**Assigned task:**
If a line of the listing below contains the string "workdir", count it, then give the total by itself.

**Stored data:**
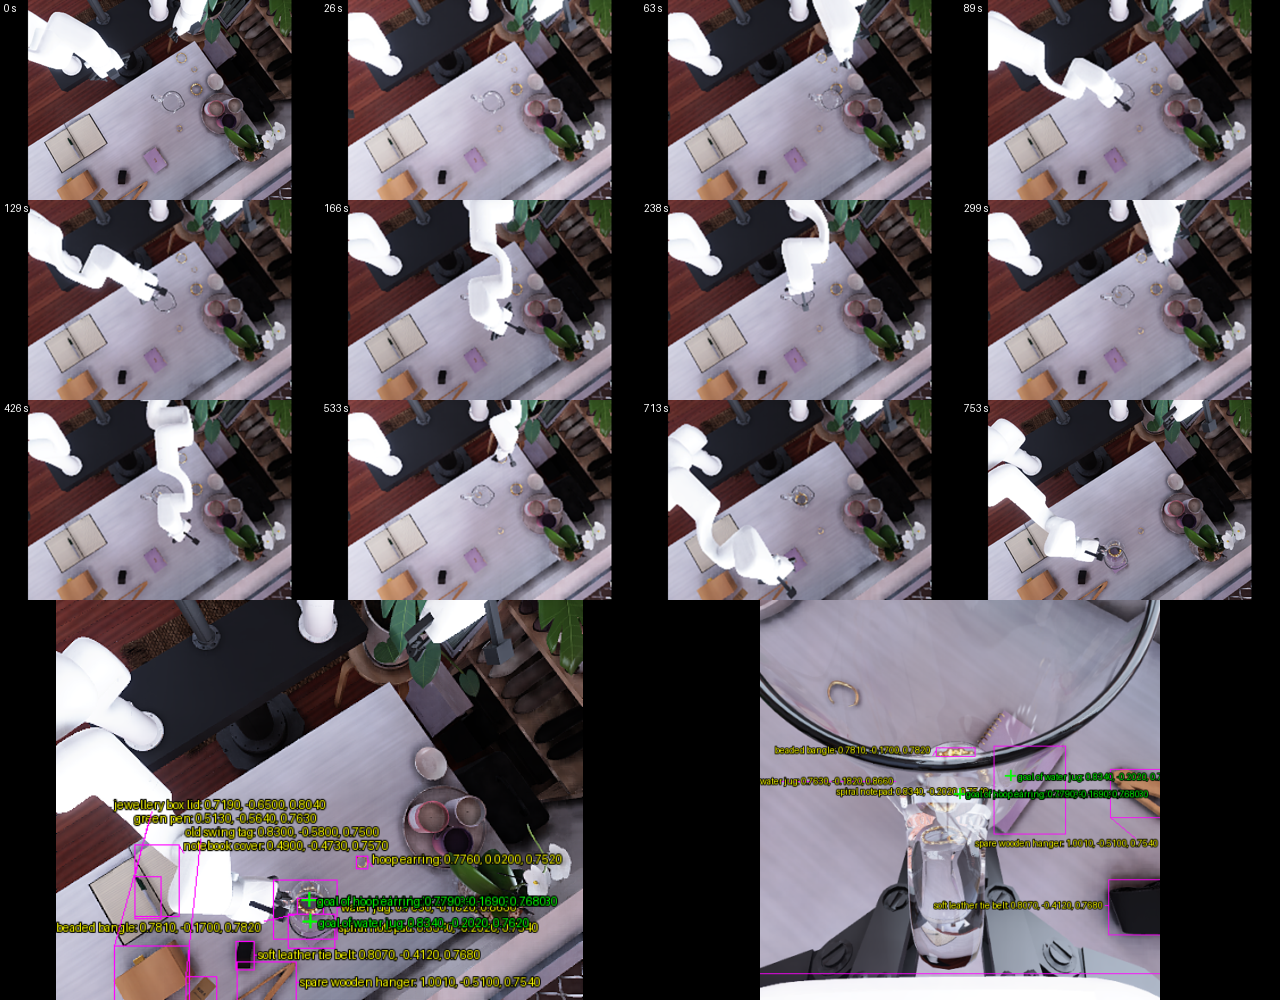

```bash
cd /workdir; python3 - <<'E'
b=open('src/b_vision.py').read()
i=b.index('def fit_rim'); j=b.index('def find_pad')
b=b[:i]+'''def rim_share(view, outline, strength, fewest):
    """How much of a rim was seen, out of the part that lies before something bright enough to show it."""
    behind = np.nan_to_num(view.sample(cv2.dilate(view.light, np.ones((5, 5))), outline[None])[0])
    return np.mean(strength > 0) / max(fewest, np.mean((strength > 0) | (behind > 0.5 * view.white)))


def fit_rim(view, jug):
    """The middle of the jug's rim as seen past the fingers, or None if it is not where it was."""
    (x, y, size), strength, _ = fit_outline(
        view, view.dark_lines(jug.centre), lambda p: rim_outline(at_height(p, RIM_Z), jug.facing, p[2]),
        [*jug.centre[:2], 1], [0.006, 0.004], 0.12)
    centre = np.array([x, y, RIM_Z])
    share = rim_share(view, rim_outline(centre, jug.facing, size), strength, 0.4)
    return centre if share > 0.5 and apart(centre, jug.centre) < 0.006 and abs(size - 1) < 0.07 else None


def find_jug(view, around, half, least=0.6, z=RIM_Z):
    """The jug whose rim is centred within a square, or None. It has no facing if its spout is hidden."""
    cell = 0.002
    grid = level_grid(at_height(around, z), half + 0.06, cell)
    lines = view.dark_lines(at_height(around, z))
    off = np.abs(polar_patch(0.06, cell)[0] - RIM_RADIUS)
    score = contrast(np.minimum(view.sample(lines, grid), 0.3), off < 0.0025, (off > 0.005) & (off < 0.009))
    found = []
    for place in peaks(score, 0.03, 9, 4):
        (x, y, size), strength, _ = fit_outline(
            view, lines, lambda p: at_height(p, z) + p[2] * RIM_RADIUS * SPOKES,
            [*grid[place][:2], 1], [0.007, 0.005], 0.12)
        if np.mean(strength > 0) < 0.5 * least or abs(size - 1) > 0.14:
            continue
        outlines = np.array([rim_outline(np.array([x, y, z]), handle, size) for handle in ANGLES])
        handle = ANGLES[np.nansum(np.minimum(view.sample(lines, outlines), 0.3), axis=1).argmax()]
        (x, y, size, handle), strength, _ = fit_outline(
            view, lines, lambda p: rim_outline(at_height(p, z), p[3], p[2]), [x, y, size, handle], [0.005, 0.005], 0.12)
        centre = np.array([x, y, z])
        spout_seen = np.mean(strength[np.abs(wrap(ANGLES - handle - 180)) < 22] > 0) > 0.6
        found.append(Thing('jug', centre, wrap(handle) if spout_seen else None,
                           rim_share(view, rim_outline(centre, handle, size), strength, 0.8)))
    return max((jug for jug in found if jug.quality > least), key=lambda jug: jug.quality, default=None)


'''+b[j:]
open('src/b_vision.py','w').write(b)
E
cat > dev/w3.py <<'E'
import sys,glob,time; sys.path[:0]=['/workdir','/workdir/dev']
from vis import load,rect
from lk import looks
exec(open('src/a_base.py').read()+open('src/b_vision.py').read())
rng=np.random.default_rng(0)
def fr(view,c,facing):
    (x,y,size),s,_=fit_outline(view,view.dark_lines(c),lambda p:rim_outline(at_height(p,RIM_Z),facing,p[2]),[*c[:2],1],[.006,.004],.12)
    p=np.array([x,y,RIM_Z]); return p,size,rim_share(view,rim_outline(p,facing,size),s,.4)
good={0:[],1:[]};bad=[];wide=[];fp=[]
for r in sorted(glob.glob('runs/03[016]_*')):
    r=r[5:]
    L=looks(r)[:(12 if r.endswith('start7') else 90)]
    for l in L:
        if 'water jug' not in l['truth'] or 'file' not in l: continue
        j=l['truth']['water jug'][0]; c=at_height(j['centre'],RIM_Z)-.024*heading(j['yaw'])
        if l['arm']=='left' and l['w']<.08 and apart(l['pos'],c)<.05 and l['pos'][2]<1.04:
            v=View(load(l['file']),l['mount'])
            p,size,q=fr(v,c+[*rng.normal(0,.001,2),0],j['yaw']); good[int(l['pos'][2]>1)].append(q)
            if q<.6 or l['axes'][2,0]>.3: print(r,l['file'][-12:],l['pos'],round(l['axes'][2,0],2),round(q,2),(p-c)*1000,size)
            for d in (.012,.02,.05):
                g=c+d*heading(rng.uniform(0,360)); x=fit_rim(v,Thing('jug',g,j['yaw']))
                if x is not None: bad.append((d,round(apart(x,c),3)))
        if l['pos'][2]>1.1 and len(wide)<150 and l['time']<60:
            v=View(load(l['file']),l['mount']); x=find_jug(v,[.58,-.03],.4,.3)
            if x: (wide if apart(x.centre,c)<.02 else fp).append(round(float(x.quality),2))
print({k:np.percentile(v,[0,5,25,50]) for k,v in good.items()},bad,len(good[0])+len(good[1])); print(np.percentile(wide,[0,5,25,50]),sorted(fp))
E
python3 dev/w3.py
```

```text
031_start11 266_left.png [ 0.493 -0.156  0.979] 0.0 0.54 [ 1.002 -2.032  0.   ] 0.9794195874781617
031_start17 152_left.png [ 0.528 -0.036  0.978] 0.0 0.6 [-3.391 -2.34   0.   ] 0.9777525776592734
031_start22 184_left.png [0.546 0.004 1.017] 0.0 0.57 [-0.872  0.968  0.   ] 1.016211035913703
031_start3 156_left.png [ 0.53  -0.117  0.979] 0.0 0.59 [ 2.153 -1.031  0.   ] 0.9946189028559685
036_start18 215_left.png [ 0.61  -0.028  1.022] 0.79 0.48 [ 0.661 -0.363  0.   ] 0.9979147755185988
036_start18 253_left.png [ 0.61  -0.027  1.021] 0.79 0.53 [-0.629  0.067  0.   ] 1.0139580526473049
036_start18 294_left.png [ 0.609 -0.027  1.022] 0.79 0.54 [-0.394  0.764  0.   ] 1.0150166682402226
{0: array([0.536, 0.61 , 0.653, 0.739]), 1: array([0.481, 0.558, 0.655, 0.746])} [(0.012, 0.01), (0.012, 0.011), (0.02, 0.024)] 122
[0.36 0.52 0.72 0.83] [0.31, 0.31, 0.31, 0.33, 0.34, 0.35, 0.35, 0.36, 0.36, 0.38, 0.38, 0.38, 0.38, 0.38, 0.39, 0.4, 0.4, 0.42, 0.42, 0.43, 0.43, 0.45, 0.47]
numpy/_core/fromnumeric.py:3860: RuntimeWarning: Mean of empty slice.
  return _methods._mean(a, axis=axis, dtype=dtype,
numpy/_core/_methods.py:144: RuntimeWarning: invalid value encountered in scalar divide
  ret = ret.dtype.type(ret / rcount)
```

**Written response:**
2